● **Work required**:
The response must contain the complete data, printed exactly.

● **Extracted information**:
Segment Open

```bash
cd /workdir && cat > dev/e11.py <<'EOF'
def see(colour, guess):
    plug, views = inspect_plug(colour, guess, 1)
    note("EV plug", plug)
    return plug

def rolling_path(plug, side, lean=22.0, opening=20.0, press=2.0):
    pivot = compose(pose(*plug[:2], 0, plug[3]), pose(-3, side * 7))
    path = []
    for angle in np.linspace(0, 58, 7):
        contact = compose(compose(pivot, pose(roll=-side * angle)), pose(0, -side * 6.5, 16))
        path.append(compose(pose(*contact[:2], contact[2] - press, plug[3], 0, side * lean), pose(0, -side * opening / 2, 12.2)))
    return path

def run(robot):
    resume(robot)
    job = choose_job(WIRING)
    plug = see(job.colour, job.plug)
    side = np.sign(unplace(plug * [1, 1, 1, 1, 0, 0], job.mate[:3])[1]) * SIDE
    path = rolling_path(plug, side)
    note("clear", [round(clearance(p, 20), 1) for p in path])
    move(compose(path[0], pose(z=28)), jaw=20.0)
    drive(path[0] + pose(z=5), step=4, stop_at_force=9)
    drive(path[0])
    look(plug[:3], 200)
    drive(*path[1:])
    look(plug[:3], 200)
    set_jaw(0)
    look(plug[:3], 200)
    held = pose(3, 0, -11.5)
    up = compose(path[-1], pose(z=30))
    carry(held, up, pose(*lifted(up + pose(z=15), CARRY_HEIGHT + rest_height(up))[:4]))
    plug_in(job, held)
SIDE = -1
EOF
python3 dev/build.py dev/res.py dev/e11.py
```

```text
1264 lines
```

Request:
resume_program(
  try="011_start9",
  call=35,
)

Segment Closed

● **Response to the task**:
```bash
cd /workdir && cat > dev/e11.py <<'EOF'
def see(colour, guess):
    plug, views = inspect_plug(colour, guess, 1)
    note("EV plug", plug)
    return plug

def rolling_path(plug, side, lean=22.0, opening=20.0, press=2.0):
    pivot = compose(pose(*plug[:2], 0, plug[3]), pose(-3, side * 7))
    path = []
    for angle in np.linspace(0, 58, 7):
        contact = compose(compose(pivot, pose(roll=-side * angle)), pose(0, -side * 6.5, 16))
        path.append(compose(pose(*contact[:2], contact[2] - press, plug[3], 0, side * lean), pose(0, -side * opening / 2, 12.2)))
    return path

def run(robot):
    resume(robot)
    job = choose_job(WIRING)
    plug = see(job.colour, job.plug)
    side = np.sign(unplace(plug * [1, 1, 1, 1, 0, 0], job.mate[:3])[1]) * SIDE
    path = rolling_path(plug, side)
    note("clear", [round(clearance(p, 20), 1) for p in path])
    move(compose(path[0], pose(z=28)), jaw=20.0)
    drive(path[0] + pose(z=5), step=4, stop_at_force=9)
    drive(path[0])
    look(plug[:3], 200)
    drive(*path[1:])
    look(plug[:3], 200)
    set_jaw(0)
    look(plug[:3], 200)
    held = pose(3, 0, -11.5)
    up = compose(path[-1], pose(z=30))
    carry(held, up, pose(*lifted(up + pose(z=15), CARRY_HEIGHT + rest_height(up))[:4]))
    plug_in(job, held)
SIDE = -1
EOF
python3 dev/build.py dev/res.py dev/e11.py
```

```text
1264 lines
```

Request:
resume_program(
  try="011_start9",
  call=35,
)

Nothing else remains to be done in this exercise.